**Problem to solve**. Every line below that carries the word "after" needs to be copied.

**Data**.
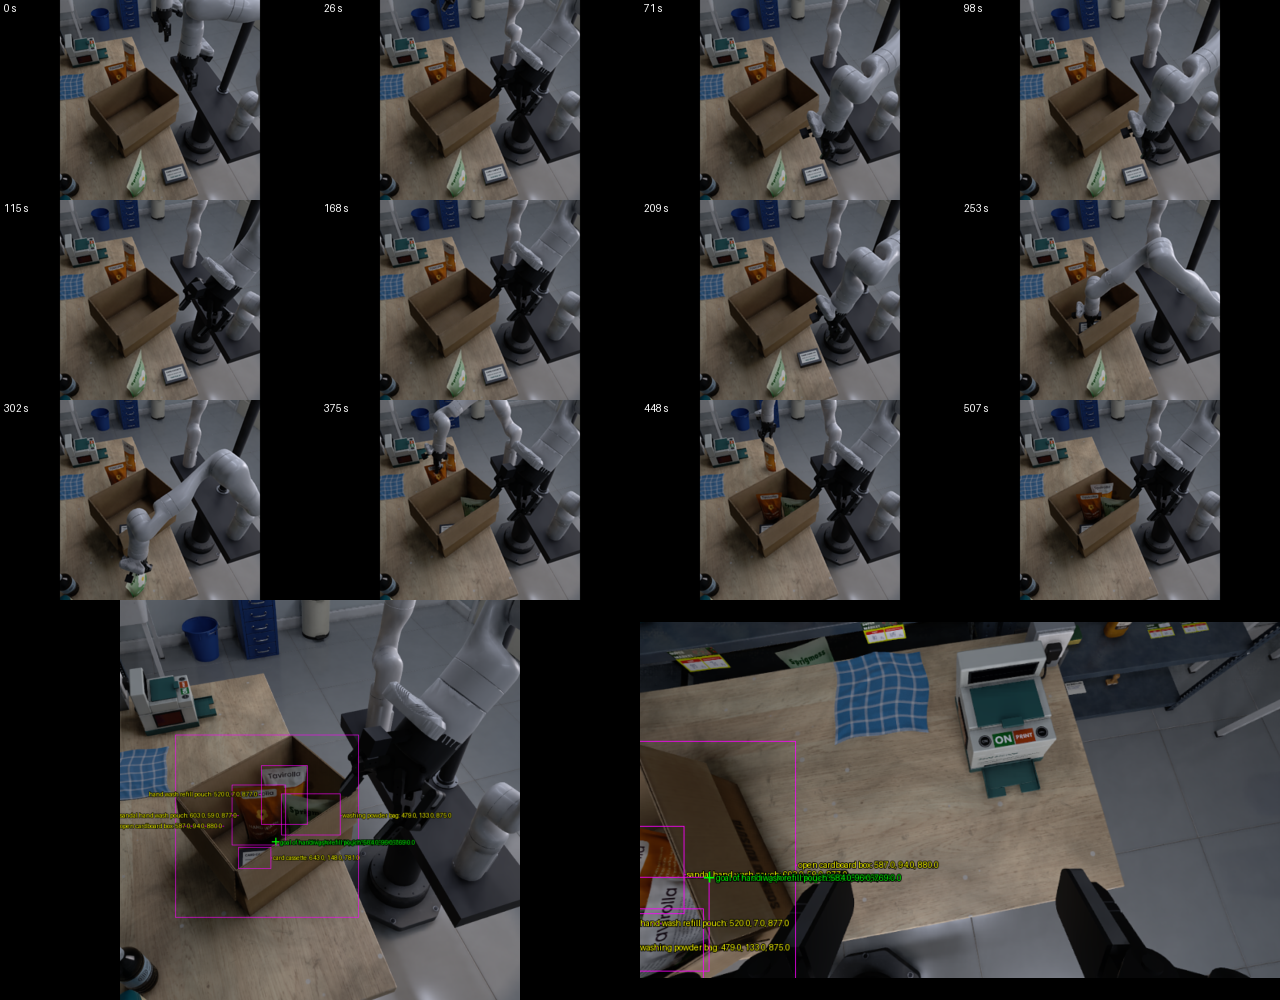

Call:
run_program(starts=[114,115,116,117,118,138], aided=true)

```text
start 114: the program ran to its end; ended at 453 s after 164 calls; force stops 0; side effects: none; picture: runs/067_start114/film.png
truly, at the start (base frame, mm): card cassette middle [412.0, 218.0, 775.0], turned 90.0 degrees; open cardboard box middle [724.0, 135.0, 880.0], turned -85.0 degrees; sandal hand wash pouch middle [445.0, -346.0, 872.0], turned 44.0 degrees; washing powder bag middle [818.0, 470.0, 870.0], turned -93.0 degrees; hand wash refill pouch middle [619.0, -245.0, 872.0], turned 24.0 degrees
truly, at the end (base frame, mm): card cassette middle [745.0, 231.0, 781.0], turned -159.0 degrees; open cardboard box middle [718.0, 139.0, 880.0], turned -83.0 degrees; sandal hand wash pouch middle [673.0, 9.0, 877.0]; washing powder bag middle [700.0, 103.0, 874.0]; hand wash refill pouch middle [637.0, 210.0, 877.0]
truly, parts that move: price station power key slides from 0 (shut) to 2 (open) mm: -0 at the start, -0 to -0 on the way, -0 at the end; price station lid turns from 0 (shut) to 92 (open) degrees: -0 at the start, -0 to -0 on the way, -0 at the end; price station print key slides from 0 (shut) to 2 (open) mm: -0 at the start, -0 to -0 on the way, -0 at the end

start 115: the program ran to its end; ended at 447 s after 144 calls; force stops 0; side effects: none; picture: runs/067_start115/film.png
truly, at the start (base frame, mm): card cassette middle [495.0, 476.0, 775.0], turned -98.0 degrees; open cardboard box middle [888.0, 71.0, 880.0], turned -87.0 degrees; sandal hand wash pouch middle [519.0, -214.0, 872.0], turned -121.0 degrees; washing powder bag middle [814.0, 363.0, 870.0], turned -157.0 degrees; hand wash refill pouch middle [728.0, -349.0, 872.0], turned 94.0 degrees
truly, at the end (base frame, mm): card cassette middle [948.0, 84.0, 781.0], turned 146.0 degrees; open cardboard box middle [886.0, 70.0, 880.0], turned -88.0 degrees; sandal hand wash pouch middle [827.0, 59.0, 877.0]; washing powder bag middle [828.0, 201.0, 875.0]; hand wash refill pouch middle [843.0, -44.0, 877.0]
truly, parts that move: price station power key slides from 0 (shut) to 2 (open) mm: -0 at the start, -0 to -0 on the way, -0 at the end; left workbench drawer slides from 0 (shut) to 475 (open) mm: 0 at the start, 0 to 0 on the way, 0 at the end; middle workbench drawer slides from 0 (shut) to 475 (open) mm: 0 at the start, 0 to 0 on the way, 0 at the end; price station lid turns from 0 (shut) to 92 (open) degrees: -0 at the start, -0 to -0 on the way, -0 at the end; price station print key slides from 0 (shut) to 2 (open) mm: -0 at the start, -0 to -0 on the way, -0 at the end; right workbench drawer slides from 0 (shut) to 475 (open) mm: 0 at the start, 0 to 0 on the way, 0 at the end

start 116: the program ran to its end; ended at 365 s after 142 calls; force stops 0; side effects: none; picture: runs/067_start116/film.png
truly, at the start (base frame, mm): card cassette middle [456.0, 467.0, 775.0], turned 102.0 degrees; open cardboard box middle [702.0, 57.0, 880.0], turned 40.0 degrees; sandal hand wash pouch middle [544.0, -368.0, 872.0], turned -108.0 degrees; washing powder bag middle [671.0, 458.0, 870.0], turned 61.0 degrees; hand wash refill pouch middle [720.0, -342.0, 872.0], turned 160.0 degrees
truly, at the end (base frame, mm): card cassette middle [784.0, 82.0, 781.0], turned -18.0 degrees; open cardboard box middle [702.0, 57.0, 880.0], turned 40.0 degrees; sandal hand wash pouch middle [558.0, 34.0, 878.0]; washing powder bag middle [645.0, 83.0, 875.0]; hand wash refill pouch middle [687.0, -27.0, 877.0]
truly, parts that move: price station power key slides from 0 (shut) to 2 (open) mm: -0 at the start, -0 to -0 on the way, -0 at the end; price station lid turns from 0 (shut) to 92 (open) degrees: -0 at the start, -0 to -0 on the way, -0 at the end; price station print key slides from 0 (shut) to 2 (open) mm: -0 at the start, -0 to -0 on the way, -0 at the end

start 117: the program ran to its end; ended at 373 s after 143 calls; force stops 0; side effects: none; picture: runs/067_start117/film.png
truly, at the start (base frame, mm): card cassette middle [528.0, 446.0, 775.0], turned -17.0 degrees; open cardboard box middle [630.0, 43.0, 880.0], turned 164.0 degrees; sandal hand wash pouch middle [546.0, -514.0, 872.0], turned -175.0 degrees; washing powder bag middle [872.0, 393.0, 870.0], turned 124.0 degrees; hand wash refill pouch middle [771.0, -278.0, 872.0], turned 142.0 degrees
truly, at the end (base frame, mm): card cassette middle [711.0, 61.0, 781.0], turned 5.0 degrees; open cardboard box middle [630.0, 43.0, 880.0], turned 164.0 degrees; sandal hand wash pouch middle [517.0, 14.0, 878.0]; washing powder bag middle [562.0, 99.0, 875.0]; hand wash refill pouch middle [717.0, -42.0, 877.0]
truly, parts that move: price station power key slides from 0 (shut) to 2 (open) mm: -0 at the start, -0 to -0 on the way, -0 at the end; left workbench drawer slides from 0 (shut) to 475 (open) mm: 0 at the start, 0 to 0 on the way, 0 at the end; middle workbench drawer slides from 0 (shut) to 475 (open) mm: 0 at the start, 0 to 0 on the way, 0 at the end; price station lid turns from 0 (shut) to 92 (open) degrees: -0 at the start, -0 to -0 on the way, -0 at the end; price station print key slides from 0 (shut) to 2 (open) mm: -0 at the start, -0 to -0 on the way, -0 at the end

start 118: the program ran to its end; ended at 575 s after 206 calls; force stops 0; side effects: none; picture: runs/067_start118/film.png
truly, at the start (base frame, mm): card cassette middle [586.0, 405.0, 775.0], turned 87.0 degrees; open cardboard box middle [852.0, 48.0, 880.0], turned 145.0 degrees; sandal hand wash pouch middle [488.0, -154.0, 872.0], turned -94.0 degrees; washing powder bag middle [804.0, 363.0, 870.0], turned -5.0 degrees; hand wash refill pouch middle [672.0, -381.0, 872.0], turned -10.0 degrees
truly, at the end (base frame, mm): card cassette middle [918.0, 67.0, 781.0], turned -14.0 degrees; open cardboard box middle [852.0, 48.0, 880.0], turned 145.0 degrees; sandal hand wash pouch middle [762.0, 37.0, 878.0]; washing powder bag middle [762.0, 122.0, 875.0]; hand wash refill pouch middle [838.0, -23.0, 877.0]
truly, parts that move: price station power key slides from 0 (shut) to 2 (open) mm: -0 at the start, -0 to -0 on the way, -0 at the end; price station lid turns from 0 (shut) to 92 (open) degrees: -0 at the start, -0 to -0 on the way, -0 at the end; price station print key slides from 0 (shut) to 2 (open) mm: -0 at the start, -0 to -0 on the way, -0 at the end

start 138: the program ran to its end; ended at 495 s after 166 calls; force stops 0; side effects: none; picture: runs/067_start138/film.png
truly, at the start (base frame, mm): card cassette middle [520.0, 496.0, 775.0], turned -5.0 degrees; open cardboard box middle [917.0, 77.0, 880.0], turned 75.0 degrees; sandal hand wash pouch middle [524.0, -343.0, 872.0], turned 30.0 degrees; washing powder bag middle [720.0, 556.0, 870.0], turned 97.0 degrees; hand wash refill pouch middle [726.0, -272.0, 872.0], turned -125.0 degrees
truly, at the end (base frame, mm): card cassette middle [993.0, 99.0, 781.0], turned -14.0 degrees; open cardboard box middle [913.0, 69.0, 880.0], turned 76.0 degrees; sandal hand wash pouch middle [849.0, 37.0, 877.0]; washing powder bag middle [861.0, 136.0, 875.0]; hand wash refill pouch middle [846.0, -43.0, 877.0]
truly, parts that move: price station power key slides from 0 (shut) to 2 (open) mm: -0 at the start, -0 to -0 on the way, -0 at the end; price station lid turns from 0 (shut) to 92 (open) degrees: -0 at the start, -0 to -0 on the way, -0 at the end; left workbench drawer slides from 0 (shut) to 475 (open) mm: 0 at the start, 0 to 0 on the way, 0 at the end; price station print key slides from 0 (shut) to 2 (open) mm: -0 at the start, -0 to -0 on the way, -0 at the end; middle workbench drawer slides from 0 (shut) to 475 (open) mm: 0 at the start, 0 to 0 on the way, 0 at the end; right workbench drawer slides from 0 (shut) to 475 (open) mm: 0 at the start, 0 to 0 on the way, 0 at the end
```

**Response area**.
start 114: the program ran to its end; ended at 453 s after 164 calls; force stops 0; side effects: none; picture: runs/067_start114/film.png
start 115: the program ran to its end; ended at 447 s after 144 calls; force stops 0; side effects: none; picture: runs/067_start115/film.png
start 116: the program ran to its end; ended at 365 s after 142 calls; force stops 0; side effects: none; picture: runs/067_start116/film.png
start 117: the program ran to its end; ended at 373 s after 143 calls; force stops 0; side effects: none; picture: runs/067_start117/film.png
start 118: the program ran to its end; ended at 575 s after 206 calls; force stops 0; side effects: none; picture: runs/067_start118/film.png
start 138: the program ran to its end; ended at 495 s after 166 calls; force stops 0; side effects: none; picture: runs/067_start138/film.png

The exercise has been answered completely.